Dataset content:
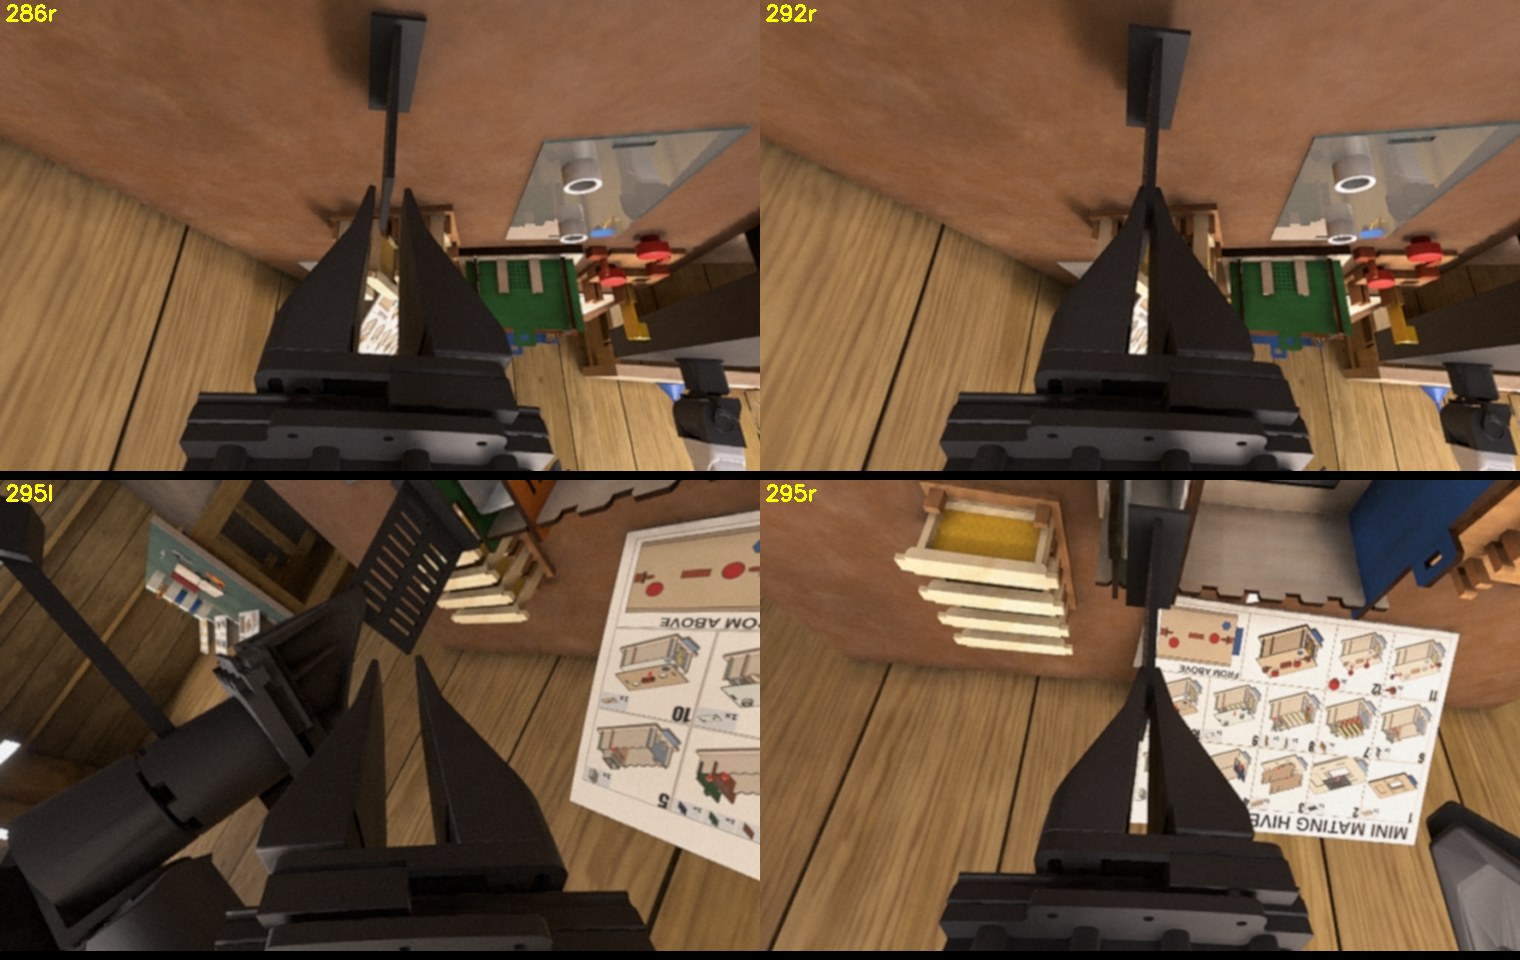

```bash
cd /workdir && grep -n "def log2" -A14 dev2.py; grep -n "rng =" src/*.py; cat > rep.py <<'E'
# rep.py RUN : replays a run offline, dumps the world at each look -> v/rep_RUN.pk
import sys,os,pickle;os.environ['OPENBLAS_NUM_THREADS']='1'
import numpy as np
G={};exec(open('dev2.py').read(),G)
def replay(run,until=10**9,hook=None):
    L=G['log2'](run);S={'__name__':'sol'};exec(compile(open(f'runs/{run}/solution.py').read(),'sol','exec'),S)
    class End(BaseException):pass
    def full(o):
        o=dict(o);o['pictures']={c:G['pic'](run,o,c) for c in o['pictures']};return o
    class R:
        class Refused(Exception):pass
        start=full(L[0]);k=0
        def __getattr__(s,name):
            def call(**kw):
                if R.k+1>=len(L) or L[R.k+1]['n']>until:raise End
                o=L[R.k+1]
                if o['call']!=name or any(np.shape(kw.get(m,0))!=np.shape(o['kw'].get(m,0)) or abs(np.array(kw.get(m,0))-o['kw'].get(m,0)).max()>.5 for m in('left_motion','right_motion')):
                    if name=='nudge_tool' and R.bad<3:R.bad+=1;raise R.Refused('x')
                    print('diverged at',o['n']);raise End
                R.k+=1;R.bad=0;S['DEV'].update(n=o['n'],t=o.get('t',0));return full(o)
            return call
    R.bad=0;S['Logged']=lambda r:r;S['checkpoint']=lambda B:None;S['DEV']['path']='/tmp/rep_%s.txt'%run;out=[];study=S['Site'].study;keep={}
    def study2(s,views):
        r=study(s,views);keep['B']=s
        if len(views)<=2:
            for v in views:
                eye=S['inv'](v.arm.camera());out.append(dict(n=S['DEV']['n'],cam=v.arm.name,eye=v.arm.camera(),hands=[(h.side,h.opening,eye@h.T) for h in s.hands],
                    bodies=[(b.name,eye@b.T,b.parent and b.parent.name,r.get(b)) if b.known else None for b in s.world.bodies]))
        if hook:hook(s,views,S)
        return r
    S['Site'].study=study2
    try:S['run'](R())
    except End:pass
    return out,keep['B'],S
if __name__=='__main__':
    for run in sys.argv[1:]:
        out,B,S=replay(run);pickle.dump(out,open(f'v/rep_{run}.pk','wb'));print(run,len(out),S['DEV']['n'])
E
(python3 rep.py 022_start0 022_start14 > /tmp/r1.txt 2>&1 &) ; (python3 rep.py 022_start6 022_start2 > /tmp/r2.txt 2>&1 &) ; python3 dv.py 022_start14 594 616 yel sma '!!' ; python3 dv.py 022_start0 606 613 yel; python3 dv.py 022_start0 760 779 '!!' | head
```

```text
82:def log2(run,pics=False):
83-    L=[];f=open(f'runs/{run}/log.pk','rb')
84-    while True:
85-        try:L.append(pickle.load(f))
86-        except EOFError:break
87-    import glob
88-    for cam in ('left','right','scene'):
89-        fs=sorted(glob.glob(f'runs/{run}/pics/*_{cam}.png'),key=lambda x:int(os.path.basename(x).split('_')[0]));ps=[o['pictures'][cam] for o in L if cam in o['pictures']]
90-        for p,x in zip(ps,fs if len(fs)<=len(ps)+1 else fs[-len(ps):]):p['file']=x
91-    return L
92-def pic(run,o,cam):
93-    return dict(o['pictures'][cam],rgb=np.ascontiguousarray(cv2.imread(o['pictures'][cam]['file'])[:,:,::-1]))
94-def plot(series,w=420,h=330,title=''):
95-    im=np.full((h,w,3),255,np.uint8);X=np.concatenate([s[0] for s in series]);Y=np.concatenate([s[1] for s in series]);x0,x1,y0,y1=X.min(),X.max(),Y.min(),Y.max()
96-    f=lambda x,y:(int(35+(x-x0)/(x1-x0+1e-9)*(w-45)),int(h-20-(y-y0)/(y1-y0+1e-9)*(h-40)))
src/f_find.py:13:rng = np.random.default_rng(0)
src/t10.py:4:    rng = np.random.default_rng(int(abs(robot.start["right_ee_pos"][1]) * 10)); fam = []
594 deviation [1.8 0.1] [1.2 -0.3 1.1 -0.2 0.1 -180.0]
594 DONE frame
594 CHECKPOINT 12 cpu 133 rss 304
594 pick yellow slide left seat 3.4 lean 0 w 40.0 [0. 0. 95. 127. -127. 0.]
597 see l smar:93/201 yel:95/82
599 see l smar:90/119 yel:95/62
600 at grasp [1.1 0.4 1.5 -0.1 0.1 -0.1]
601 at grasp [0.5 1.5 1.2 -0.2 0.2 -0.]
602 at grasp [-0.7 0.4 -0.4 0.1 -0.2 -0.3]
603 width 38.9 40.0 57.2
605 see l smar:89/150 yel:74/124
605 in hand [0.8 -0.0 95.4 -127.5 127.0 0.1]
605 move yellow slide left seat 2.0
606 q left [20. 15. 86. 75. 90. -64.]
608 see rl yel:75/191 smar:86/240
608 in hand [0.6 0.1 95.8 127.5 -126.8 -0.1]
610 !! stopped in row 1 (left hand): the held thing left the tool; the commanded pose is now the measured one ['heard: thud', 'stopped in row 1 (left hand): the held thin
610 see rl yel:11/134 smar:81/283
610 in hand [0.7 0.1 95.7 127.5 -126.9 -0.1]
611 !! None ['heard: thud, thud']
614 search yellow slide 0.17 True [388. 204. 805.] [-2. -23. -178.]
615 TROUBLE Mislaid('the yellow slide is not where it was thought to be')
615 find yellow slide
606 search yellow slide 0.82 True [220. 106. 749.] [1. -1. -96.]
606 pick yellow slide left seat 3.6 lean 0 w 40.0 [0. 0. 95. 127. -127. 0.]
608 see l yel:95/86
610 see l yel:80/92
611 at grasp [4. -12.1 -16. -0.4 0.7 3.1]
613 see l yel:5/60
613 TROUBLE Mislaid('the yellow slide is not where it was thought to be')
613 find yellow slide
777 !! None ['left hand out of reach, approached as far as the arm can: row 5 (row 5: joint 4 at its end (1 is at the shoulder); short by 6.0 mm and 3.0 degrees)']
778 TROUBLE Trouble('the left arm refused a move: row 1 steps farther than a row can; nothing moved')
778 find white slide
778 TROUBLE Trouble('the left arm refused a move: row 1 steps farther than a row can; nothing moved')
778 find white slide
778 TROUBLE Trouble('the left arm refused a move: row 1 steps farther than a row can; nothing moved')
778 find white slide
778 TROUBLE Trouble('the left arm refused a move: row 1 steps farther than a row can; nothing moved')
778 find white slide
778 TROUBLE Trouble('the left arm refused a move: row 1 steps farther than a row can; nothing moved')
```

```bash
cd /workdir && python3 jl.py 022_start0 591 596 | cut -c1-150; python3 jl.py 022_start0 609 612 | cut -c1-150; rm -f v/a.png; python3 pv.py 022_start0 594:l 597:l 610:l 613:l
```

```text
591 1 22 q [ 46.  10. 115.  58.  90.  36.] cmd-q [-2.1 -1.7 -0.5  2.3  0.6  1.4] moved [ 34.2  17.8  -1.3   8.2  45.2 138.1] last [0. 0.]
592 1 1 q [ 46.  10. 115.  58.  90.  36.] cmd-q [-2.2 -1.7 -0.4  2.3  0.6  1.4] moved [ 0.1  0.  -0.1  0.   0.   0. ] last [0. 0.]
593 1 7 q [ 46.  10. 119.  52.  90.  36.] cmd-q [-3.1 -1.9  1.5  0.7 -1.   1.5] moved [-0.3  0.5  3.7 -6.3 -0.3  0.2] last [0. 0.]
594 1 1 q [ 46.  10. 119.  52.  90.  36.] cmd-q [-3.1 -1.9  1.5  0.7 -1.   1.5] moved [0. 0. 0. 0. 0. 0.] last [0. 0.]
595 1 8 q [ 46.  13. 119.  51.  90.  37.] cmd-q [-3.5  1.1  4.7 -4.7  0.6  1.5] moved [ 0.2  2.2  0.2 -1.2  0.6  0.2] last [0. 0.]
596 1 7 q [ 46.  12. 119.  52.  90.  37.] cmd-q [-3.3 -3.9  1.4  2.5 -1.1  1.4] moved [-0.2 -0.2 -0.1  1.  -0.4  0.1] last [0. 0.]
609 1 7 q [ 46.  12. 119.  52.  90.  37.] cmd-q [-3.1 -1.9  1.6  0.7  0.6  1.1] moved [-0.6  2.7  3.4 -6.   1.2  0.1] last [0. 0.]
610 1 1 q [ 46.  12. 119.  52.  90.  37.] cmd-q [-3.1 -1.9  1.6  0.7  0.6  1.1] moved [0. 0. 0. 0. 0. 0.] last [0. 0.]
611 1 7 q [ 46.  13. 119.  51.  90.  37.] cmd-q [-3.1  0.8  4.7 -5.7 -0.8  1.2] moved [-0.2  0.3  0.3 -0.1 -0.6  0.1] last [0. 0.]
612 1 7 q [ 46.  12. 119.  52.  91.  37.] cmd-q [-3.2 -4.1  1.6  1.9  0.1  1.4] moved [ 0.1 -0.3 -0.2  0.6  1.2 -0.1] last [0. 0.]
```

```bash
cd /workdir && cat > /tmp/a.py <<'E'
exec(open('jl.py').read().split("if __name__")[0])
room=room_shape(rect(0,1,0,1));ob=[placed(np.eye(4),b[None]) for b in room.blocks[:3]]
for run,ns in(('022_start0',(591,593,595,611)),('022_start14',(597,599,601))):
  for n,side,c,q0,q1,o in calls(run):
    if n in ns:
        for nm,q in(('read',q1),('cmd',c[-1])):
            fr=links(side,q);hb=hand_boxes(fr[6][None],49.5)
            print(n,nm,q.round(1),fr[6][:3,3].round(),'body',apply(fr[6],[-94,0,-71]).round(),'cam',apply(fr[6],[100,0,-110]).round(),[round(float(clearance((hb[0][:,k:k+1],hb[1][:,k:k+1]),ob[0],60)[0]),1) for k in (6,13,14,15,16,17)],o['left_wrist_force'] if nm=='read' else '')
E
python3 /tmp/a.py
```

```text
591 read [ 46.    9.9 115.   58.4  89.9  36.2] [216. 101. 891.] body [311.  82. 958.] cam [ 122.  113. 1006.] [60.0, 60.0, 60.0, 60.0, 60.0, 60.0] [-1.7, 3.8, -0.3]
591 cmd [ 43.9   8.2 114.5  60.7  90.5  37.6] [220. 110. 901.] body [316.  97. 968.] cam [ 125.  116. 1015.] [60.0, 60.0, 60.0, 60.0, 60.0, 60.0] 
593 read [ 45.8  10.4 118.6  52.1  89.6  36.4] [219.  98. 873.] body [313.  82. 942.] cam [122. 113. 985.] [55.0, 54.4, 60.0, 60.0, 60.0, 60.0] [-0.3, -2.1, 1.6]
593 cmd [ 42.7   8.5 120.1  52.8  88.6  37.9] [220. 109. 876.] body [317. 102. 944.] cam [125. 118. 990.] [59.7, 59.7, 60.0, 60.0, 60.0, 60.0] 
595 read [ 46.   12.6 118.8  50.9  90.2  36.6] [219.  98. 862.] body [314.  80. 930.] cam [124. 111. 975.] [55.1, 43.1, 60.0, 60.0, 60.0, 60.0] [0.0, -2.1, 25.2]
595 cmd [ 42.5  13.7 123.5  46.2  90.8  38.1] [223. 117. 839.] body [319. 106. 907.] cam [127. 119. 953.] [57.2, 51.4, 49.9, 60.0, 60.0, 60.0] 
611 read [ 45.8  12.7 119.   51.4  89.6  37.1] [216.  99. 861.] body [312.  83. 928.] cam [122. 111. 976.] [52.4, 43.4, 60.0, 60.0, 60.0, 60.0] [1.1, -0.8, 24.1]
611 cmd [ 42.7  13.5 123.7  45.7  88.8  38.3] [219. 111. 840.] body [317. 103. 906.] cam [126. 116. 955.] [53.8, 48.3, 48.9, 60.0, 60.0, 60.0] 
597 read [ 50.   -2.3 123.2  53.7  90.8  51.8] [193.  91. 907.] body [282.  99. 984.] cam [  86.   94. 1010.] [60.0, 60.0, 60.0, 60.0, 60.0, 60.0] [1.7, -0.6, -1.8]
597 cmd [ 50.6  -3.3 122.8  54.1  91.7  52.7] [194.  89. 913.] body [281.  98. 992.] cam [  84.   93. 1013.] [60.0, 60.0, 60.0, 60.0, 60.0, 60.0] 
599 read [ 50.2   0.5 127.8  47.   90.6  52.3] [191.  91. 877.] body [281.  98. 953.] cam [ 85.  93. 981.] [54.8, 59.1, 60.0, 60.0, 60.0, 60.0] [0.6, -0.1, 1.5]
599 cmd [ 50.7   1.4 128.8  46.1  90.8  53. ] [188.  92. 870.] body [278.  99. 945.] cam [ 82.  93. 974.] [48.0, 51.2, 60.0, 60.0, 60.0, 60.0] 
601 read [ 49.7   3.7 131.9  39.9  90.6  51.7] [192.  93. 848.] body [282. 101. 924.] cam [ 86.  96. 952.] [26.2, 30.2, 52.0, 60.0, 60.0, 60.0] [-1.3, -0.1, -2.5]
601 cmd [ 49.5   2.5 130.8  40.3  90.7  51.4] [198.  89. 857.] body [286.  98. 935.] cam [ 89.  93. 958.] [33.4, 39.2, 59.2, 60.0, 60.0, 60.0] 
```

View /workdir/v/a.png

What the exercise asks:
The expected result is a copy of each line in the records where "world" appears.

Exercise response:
# rep.py RUN : replays a run offline, dumps the world at each look -> v/rep_RUN.pk
                    bodies=[(b.name,eye@b.T,b.parent and b.parent.name,r.get(b)) if b.known else None for b in s.world.bodies]))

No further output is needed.